Just discovering this thread now. (It was a rough summer.)

I agree completely with Ashish Jha. My first industry, typesetting machines, was disrupted by desktop publishing ten years before Clay wrote that book; I lived it, including the disbelief and worry of good people in the trade that the world was going to hell and their craft, learned over a lifetime, was falling into the hands of people who had no clue. In my speeches these days I sometimes do a Jack Nicholson-style "You can't HANDLE the Helvetica!"

I'll add one thing to Jha's quote: yes, the disruptor is inadequate - but as it gains tons of adopters and adds capability, the additions are driven by what the consumer finds valuable, which sometimes coincides with the incumbent's view and sometimes doesn't.

I was on a webcast this week supposedly about the "consumerization" of healthcare, sponsored by AHIP, the industry industry organization. There was a palpable difference between what industry people talk about (largely "getting patients to do things") and what autonomous patients themselves actually discuss at Medicine X, the only conference in the world that is completely patient generated.

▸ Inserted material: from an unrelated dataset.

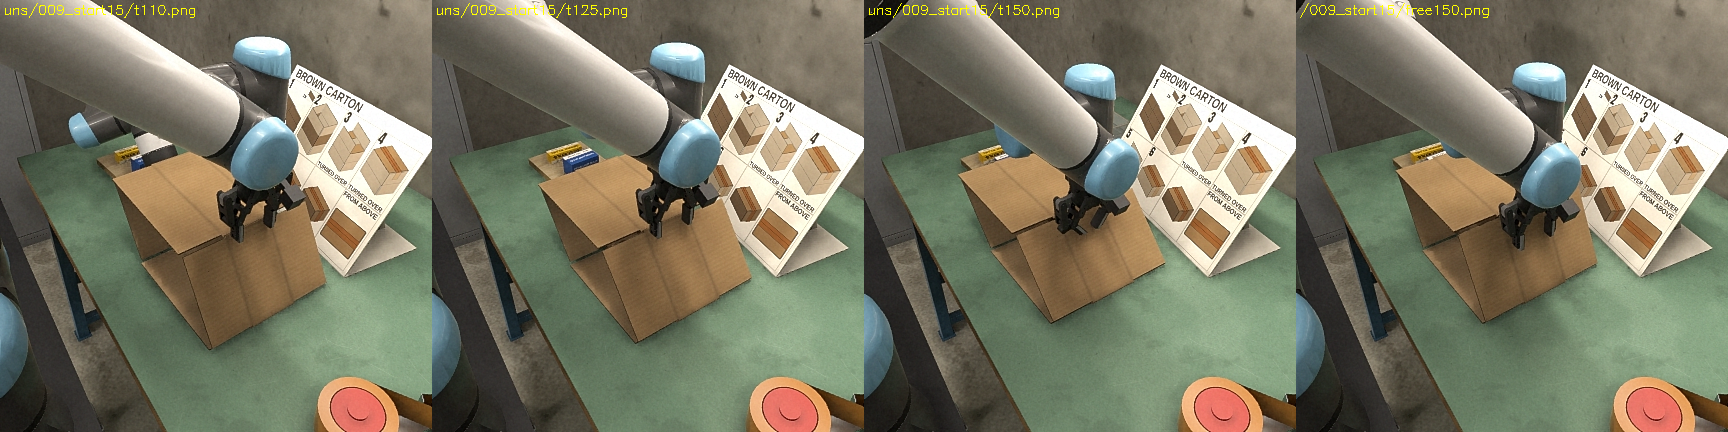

At Health 2.0 this week, Alexandra Drane put up two slides that brilliantly illustrate the difference in perspective of the healthcare industry and the patient. Susannah Fox tweeted pix. Look: the industry (including surgeons I'm sure) view the issues in the buckets on the left; the person with the problem (the patient) experiences it as shown on the right. My whole point is that when consumers start running things, solutions morph to be oriented to what THEY want, not what the people on the left think about. And THAT is disruption.